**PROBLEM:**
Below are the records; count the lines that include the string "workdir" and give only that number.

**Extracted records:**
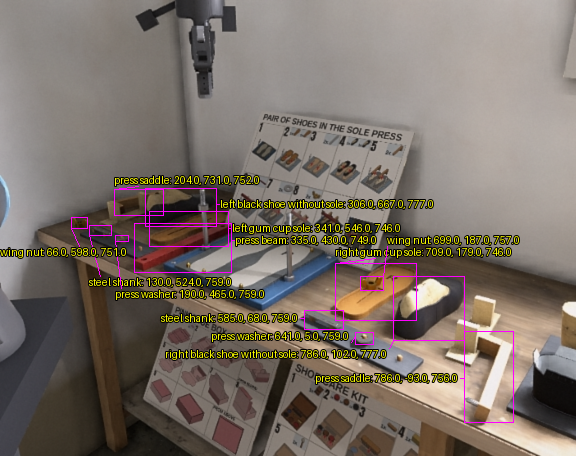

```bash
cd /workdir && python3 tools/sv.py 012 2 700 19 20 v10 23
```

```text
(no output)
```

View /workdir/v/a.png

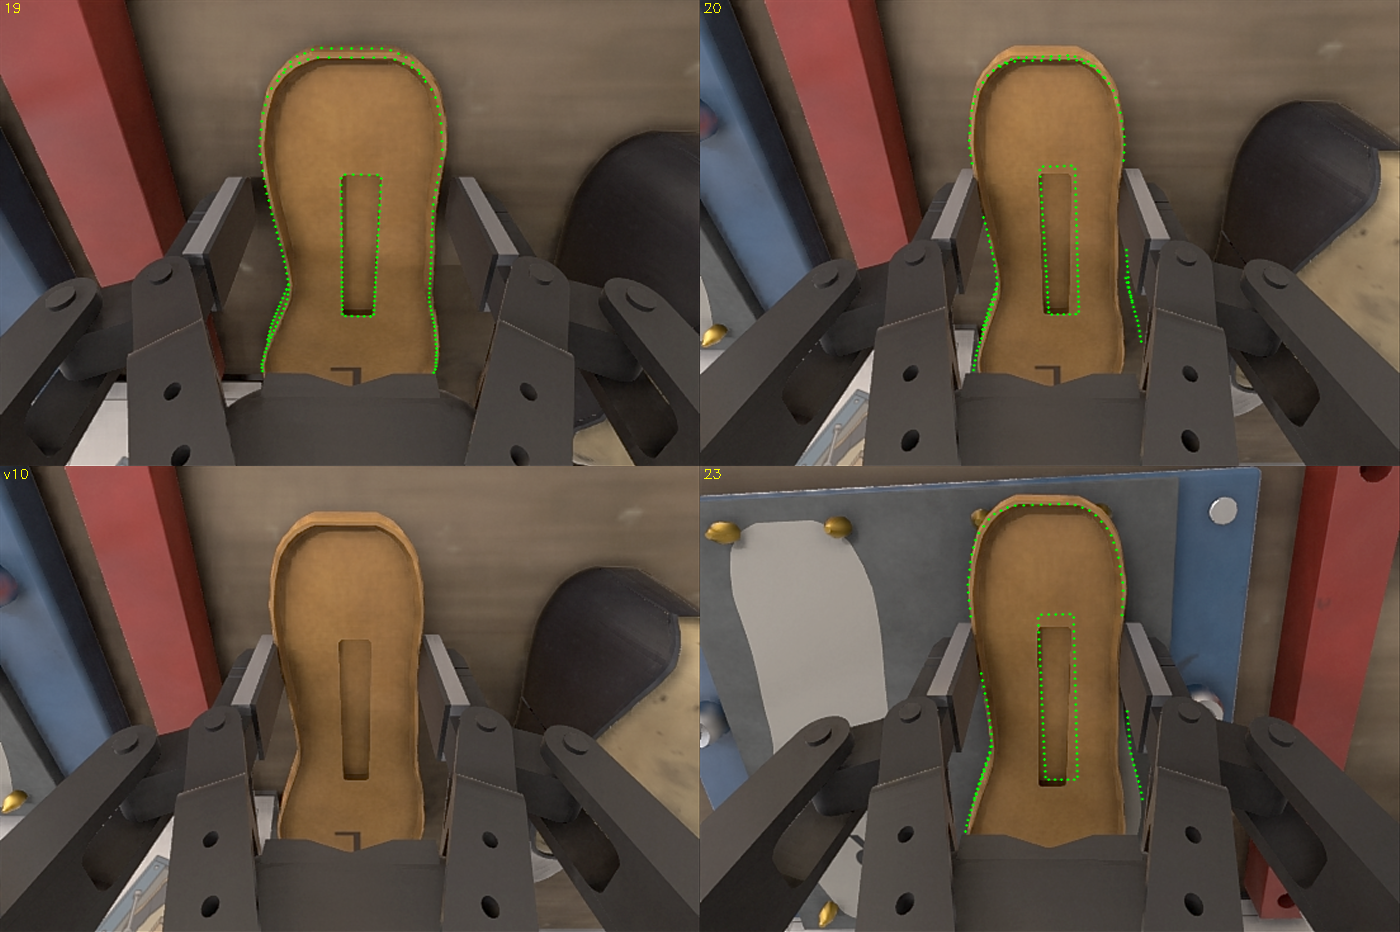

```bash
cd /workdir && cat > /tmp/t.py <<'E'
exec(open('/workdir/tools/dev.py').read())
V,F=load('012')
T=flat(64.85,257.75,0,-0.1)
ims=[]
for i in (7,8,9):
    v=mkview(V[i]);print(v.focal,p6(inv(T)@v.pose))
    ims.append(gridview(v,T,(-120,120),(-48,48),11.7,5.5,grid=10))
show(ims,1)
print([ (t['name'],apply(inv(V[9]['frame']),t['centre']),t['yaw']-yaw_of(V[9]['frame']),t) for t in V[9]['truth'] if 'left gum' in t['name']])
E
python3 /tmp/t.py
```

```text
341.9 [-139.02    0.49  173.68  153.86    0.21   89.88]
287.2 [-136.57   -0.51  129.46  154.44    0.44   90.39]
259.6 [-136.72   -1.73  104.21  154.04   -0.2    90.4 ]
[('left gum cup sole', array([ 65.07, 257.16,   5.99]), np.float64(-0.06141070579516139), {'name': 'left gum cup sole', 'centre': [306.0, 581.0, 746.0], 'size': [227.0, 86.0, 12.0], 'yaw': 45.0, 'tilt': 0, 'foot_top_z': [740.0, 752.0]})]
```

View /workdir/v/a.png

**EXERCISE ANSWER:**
5